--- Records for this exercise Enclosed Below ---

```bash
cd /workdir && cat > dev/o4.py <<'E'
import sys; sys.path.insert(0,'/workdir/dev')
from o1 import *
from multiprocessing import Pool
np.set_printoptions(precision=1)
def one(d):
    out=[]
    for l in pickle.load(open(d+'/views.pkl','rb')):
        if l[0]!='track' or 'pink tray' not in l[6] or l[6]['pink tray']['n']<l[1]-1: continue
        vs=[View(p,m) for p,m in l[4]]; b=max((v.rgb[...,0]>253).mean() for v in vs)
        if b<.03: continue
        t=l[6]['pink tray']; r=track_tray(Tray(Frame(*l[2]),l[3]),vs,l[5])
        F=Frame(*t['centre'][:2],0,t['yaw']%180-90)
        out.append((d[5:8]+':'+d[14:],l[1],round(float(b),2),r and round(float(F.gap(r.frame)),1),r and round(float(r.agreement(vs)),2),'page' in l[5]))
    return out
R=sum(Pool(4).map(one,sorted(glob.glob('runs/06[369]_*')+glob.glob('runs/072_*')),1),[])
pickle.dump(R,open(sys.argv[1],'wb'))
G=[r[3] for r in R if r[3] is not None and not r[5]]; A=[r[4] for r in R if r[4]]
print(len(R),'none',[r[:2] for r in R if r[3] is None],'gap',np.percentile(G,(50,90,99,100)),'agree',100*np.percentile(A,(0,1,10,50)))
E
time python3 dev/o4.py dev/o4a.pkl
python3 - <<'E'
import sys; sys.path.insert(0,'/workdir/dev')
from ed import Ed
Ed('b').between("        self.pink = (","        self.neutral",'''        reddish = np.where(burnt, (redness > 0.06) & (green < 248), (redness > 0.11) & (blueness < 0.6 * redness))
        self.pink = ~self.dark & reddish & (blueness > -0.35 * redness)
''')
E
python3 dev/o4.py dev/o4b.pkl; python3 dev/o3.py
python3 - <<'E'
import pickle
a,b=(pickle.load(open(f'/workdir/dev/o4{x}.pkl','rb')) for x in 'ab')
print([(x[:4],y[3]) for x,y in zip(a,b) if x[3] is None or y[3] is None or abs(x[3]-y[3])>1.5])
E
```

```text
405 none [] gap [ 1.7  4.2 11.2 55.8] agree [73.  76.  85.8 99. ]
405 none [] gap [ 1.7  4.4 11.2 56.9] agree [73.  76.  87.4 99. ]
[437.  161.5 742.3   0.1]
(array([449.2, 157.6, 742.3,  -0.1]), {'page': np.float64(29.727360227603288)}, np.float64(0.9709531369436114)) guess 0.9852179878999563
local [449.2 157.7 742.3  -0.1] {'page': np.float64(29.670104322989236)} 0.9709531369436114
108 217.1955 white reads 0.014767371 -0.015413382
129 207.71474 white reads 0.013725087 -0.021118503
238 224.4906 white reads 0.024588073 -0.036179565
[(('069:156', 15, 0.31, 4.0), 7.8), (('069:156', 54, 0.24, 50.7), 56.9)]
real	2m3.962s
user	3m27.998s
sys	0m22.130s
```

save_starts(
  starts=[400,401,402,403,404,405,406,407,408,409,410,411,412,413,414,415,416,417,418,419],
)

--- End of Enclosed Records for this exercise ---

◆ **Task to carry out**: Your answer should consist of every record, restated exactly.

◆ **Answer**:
```bash
cd /workdir && cat > dev/o4.py <<'E'
import sys; sys.path.insert(0,'/workdir/dev')
from o1 import *
from multiprocessing import Pool
np.set_printoptions(precision=1)
def one(d):
    out=[]
    for l in pickle.load(open(d+'/views.pkl','rb')):
        if l[0]!='track' or 'pink tray' not in l[6] or l[6]['pink tray']['n']<l[1]-1: continue
        vs=[View(p,m) for p,m in l[4]]; b=max((v.rgb[...,0]>253).mean() for v in vs)
        if b<.03: continue
        t=l[6]['pink tray']; r=track_tray(Tray(Frame(*l[2]),l[3]),vs,l[5])
        F=Frame(*t['centre'][:2],0,t['yaw']%180-90)
        out.append((d[5:8]+':'+d[14:],l[1],round(float(b),2),r and round(float(F.gap(r.frame)),1),r and round(float(r.agreement(vs)),2),'page' in l[5]))
    return out
R=sum(Pool(4).map(one,sorted(glob.glob('runs/06[369]_*')+glob.glob('runs/072_*')),1),[])
pickle.dump(R,open(sys.argv[1],'wb'))
G=[r[3] for r in R if r[3] is not None and not r[5]]; A=[r[4] for r in R if r[4]]
print(len(R),'none',[r[:2] for r in R if r[3] is None],'gap',np.percentile(G,(50,90,99,100)),'agree',100*np.percentile(A,(0,1,10,50)))
E
time python3 dev/o4.py dev/o4a.pkl
python3 - <<'E'
import sys; sys.path.insert(0,'/workdir/dev')
from ed import Ed
Ed('b').between("        self.pink = (","        self.neutral",'''        reddish = np.where(burnt, (redness > 0.06) & (green < 248), (redness > 0.11) & (blueness < 0.6 * redness))
        self.pink = ~self.dark & reddish & (blueness > -0.35 * redness)
''')
E
python3 dev/o4.py dev/o4b.pkl; python3 dev/o3.py
python3 - <<'E'
import pickle
a,b=(pickle.load(open(f'/workdir/dev/o4{x}.pkl','rb')) for x in 'ab')
print([(x[:4],y[3]) for x,y in zip(a,b) if x[3] is None or y[3] is None or abs(x[3]-y[3])>1.5])
E
```

```text
405 none [] gap [ 1.7  4.2 11.2 55.8] agree [73.  76.  85.8 99. ]
405 none [] gap [ 1.7  4.4 11.2 56.9] agree [73.  76.  87.4 99. ]
[437.  161.5 742.3   0.1]
(array([449.2, 157.6, 742.3,  -0.1]), {'page': np.float64(29.727360227603288)}, np.float64(0.9709531369436114)) guess 0.9852179878999563
local [449.2 157.7 742.3  -0.1] {'page': np.float64(29.670104322989236)} 0.9709531369436114
108 217.1955 white reads 0.014767371 -0.015413382
129 207.71474 white reads 0.013725087 -0.021118503
238 224.4906 white reads 0.024588073 -0.036179565
[(('069:156', 15, 0.31, 4.0), 7.8), (('069:156', 54, 0.24, 50.7), 56.9)]
real	2m3.962s
user	3m27.998s
sys	0m22.130s
```

save_starts(
  starts=[400,401,402,403,404,405,406,407,408,409,410,411,412,413,414,415,416,417,418,419],
)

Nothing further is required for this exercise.